NASA and Aerojet Fire Up Stennis With Full Duration SLS Engine Test Fire #3

The RS-25 engine fires up at the beginning of a 500-second test June 11 at NASA's Stennis Space Center near Bay St. Louis, Mississippi. Four RS-25 engines will power the core stage of NASA's new rocket, the Space Launch System. Credits: NASA/Stennis
The RS-25 engine fires up at the beginning of a 500-second test June 11 at NASA’s Stennis Space Center near Bay St. Louis, Mississippi. Four RS-25 engines will power the core stage of NASA’s new rocket, the Space Launch System. Credits: NASA/Stennis

NASA and Aerojet Rocketdyne fired up their RS-25 development engine for the second time in as many weeks today, sending a thunderous roar across Stennis Space Center as the engine successfully carried out its third test fire for NASA’s Space Launch System (SLS); the colossal 320-foot tall rocket which will launch astronauts to destinations farther from home than any human in history has ever been to serve NASA’s deep space ambitions over the coming decades.

“While we are using proven space shuttle hardware with these engines, SLS will have different performance requirements,” said Steve Wofford, manager of the SLS Liquid Engines Office at NASA’s Marshall Space Flight Center in Huntsville, Alabama. The Marshall Center manages the SLS Program for the agency. “That’s why we are testing them again. This is a whole new ballgame — we need way more power for these engines to be able to go farther than ever before when it comes to human exploration. And we believe the modifications we’ve made to these engines can do just that.”

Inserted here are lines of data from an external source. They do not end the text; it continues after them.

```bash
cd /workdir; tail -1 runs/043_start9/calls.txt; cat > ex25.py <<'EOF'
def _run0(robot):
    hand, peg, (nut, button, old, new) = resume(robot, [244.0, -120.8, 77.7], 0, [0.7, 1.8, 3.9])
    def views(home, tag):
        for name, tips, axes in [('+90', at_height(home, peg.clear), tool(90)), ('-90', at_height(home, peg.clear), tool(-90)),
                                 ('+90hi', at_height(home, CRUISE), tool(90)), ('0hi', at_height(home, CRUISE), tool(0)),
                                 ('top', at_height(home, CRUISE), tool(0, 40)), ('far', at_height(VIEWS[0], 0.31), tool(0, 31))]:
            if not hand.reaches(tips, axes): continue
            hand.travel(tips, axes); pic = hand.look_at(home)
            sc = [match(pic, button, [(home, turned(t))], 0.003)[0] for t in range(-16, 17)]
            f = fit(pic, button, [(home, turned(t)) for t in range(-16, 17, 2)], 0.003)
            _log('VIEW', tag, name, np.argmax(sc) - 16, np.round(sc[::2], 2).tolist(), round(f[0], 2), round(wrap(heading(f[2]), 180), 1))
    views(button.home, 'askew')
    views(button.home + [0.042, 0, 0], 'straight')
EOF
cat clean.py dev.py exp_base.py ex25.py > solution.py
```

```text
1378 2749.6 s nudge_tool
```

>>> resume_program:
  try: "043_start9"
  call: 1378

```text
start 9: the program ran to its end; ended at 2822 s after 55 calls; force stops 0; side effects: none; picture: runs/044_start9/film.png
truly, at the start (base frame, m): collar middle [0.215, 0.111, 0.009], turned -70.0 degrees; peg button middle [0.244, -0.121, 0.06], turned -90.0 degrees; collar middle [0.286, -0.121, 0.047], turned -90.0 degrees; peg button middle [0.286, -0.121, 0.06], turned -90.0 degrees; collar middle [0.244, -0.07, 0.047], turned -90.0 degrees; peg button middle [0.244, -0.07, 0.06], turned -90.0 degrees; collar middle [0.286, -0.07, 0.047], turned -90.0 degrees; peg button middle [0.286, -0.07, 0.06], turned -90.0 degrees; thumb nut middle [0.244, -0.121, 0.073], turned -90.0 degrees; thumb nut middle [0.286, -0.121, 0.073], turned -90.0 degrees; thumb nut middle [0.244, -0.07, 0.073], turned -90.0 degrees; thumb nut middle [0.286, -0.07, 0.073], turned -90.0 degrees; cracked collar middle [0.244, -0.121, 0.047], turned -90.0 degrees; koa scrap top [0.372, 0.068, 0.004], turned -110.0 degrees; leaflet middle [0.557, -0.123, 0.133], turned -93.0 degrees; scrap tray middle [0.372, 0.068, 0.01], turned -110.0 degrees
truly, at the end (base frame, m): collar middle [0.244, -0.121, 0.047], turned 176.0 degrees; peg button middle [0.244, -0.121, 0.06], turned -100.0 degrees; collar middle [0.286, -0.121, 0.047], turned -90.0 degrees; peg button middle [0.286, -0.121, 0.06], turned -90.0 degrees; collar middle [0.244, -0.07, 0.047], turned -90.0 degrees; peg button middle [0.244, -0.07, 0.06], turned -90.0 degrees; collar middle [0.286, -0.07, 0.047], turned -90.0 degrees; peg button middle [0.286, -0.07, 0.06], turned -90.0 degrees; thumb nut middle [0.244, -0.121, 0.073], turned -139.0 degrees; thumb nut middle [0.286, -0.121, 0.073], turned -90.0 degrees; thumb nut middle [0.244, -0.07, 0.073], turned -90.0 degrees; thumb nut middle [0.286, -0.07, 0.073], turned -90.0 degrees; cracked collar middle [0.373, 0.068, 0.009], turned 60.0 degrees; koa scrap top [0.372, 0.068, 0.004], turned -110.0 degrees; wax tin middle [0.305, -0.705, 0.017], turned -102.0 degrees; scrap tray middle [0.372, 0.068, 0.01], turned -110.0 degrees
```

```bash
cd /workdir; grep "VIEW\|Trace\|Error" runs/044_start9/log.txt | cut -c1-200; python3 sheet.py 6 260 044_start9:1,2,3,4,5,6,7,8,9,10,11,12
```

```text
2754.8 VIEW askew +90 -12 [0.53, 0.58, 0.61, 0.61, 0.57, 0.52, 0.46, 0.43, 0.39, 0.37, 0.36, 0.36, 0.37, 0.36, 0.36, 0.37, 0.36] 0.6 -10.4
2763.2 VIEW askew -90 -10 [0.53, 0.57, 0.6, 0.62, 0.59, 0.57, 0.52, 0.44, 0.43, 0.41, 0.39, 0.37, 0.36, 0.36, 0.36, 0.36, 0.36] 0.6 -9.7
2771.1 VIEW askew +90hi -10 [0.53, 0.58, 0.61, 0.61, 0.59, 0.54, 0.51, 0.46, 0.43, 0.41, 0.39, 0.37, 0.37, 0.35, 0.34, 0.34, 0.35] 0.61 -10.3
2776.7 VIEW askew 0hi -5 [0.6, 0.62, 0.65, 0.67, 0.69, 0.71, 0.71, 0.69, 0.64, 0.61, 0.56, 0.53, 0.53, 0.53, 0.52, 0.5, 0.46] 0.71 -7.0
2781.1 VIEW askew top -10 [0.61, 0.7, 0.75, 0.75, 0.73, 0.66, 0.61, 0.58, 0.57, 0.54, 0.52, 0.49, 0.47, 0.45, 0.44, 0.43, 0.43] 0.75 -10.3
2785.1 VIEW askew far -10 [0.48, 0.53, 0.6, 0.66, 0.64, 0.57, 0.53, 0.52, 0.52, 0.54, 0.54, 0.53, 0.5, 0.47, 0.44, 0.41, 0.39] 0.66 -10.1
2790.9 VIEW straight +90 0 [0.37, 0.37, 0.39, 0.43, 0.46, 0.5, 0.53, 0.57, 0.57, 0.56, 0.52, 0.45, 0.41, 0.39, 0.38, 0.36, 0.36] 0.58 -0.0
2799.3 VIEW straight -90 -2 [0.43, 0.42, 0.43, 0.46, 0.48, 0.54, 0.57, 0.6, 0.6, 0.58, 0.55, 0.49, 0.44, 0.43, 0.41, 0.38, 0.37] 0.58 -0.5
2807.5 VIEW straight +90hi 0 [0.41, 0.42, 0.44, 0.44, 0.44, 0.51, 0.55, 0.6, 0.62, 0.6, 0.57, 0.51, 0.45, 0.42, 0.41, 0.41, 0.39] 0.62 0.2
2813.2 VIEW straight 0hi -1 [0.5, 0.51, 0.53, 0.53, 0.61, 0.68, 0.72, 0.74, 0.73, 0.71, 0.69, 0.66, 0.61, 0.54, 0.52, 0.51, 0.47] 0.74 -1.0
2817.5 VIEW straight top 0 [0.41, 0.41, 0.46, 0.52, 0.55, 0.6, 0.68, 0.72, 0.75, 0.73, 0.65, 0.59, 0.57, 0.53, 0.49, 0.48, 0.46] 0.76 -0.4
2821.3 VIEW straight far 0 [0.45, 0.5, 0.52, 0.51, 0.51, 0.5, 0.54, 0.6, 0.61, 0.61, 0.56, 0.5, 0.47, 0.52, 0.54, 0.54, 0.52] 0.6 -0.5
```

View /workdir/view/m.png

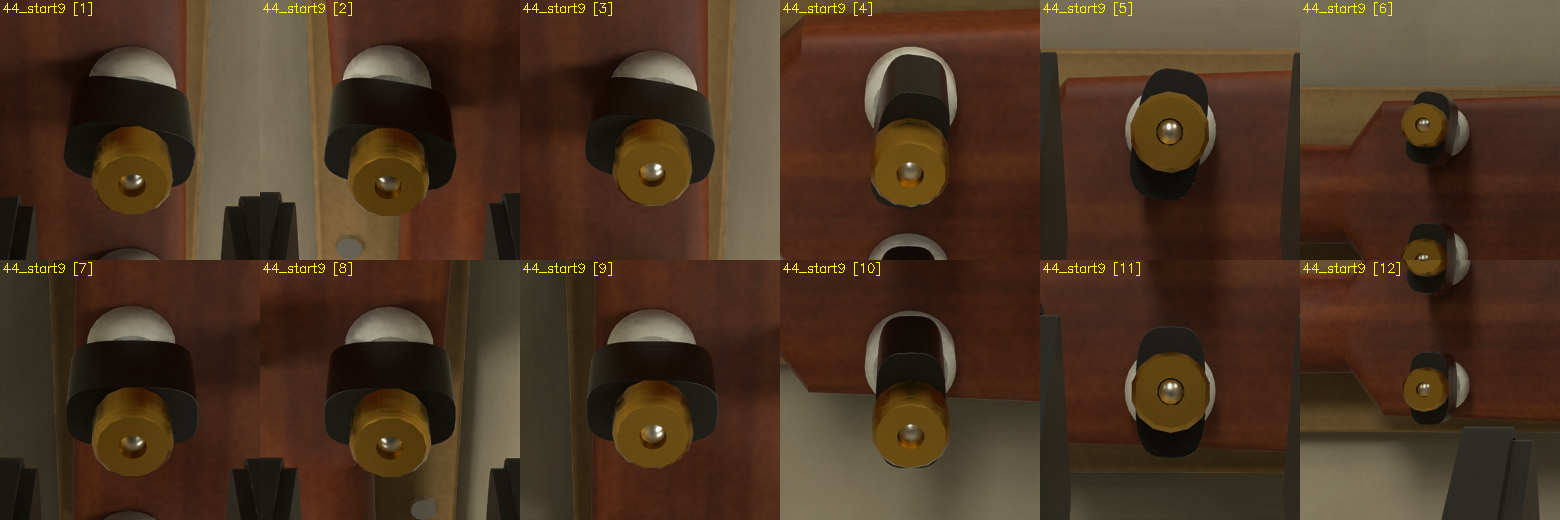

Four RS-25 engines (former Space Shuttle Main Engines will power the core stage of NASA's Space Launch System. Development engine 0525 began testing earlier this year on the A-1 test stand at NASA's Stennis Space Center, with the most recent occurring today, June 11, 2015. Image Credit: Aerojet Rocketdyne
Four RS-25 engines (former Space Shuttle Main Engines will power the core stage of NASA’s Space Launch System. Development engine 0525 began testing earlier this year on the A-1 test stand at NASA’s Stennis Space Center, with the most recent occurring today, June 11, 2015. Image Credit: Aerojet Rocketdyne

The 500-second test fire, carried out by development engine #0525 on the historic A-1 test stand, went off without issue—something that has come to be expected of the RS-25 engine, which formerly powered NASA’s now-retired space shuttle fleet uphill on 135 missions. The RS-25 was the first reusable rocket engine in history, as well as being one of the most tested large rocket engines ever made, having conducted more than 3,000 starts and over one million seconds (nearly 280 hours) of total ground test and flight firing time over the course of NASA’s 30-year space shuttle program.

The engines proved their worth time and time again, but the RS-25 now requires several modifications to meet the giant rocket’s enormous thrust requirements.

Today’s test fire will provide engineers with critical data on the engine’s new state-of-the-art controller unit—the “brain” of the engine, which allows communication between the vehicle and the engine itself, relaying commands to the engine and transmitting data back to the vehicle. The new controller also provides closed-loop management of the engine by regulating the thrust and fuel mixture ratio while monitoring the engine’s health and status, thanks to updated hardware and software configured to operate with the new SLS avionics architecture.

“We’ve made modifications to the RS-25 to meet SLS specifications and will analyze and test a variety of conditions during the hot fire series,” said Wofford after the first test fire earlier this year. “The engines for SLS will encounter colder liquid oxygen temperatures than shuttle; greater inlet pressure due to the taller core stage liquid oxygen tank and higher vehicle acceleration; and more nozzle heating due to the four-engine configuration and their position in-plane with the SLS booster exhaust nozzles.”

For shuttle flights the engines pushed 491,000 pounds vacuum thrust during launch—each—and shuttle required three to fly, but for SLS the power level was increased to 512,000 pounds vacuum thrust per engine, and the SLS will require four to help launch the massive rocket and its payloads with a 70-metric-ton (77-ton) lift capacity that the initial SLS configuration promises.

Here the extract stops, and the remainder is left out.